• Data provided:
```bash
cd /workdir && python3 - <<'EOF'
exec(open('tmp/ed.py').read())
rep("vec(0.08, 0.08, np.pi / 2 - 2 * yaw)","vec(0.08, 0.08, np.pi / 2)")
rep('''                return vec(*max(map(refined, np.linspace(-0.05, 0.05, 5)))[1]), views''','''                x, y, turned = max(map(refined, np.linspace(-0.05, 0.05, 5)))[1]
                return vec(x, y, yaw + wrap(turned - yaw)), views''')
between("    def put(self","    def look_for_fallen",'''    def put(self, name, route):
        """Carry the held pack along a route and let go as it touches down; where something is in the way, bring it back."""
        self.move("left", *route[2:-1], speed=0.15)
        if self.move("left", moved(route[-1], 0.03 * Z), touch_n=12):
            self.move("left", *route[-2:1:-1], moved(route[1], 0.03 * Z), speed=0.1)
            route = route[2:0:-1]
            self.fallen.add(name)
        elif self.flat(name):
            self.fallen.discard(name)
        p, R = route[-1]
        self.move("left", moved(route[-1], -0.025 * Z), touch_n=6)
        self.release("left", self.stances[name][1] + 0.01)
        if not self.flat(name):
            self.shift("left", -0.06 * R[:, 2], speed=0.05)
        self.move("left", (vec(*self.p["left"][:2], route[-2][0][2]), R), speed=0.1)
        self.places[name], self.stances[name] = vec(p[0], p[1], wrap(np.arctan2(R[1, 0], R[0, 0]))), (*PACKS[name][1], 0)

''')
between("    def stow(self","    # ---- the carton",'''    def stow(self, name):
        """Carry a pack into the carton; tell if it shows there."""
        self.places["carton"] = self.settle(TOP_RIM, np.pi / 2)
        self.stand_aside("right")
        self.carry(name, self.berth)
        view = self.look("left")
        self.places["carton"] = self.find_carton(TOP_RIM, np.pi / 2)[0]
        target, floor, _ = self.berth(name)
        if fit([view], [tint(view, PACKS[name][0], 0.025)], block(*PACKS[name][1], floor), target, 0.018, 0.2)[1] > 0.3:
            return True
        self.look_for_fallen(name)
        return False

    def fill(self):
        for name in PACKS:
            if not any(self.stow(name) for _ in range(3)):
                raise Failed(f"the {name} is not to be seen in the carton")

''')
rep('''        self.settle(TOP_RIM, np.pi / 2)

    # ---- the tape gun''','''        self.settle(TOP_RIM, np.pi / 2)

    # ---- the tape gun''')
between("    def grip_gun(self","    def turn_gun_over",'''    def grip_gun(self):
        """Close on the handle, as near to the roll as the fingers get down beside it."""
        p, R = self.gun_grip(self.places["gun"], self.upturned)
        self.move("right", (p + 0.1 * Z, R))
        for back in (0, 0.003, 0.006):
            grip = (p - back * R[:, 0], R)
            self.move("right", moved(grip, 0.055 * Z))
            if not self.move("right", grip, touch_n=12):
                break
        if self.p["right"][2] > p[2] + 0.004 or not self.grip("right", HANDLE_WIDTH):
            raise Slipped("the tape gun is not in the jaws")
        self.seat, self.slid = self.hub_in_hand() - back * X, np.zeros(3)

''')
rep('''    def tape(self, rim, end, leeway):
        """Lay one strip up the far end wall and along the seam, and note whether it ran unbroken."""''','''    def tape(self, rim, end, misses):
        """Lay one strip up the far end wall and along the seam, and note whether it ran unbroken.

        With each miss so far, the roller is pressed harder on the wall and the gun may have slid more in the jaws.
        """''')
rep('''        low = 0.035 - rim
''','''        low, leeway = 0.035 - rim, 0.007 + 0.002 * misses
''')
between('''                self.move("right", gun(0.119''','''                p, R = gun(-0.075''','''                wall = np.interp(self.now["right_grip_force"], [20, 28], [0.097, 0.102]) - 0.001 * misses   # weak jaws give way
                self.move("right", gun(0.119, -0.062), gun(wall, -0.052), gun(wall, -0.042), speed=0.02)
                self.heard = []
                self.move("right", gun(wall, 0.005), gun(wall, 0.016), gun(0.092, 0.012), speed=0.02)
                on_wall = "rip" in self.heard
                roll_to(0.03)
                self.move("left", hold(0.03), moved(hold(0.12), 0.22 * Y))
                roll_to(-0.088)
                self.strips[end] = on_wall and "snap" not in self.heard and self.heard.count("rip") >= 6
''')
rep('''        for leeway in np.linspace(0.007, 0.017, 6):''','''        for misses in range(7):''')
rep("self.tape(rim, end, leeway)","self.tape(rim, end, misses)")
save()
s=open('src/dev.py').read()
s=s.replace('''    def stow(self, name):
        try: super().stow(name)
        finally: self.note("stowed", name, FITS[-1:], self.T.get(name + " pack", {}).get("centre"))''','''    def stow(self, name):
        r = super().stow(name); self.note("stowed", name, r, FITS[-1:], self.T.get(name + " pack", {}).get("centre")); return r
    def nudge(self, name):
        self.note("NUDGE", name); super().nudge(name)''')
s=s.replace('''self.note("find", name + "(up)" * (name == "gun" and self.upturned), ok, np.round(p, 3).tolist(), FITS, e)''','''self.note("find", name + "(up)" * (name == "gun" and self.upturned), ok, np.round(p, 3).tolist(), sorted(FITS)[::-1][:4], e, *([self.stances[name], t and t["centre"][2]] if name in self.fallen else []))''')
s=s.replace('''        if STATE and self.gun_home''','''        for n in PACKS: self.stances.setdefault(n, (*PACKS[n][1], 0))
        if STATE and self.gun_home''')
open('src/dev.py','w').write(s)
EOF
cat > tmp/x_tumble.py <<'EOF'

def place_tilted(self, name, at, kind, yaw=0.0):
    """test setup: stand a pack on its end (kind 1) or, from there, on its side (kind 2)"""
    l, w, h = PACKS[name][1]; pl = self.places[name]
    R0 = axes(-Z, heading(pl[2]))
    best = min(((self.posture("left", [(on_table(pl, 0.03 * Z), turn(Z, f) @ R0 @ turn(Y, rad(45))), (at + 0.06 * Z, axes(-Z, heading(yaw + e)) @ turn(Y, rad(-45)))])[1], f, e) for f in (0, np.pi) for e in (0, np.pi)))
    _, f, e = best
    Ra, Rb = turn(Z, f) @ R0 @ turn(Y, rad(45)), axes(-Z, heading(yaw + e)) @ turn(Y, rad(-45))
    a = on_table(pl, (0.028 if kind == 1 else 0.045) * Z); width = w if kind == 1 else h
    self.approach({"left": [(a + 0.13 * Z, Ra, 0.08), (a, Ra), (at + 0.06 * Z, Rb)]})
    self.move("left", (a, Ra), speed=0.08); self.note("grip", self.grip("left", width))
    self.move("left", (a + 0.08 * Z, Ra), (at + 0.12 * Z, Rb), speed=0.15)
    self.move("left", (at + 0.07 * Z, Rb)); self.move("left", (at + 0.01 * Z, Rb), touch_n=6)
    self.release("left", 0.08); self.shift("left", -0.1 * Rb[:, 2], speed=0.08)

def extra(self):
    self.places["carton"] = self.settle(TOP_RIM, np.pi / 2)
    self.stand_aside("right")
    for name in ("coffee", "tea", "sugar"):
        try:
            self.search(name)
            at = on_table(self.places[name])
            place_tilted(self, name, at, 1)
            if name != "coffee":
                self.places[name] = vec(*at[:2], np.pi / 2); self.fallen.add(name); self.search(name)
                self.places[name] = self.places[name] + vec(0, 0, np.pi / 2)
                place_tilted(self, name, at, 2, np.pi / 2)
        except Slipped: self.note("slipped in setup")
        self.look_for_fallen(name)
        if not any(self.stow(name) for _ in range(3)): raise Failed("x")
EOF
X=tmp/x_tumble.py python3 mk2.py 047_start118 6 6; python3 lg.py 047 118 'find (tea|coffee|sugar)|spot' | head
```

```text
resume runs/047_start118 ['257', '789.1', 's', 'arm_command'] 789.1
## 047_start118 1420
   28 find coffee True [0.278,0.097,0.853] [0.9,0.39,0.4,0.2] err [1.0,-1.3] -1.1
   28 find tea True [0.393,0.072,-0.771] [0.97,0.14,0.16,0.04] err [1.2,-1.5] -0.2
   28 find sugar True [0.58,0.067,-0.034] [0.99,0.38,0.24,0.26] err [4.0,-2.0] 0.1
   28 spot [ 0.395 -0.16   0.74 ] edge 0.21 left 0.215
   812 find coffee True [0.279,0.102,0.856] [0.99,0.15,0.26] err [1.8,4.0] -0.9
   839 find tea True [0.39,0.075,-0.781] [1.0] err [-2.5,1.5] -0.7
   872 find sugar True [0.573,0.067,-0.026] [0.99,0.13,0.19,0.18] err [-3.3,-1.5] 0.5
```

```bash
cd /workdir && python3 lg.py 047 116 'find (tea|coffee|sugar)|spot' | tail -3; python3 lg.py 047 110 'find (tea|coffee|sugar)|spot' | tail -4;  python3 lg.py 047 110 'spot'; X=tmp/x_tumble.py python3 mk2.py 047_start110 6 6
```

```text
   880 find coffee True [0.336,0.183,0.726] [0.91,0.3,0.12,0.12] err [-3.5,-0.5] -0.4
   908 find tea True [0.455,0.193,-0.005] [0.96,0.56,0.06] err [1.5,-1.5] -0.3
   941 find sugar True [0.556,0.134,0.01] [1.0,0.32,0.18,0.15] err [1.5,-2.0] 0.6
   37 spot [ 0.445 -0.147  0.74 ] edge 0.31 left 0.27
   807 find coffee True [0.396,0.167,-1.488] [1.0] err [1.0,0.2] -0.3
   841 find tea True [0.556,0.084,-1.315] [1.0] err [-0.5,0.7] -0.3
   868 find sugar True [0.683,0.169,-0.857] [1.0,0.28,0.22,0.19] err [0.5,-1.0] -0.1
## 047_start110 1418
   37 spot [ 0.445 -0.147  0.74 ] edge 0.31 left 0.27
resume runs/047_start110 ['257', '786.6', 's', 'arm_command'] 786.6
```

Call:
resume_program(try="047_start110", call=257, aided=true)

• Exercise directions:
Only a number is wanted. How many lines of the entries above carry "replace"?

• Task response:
3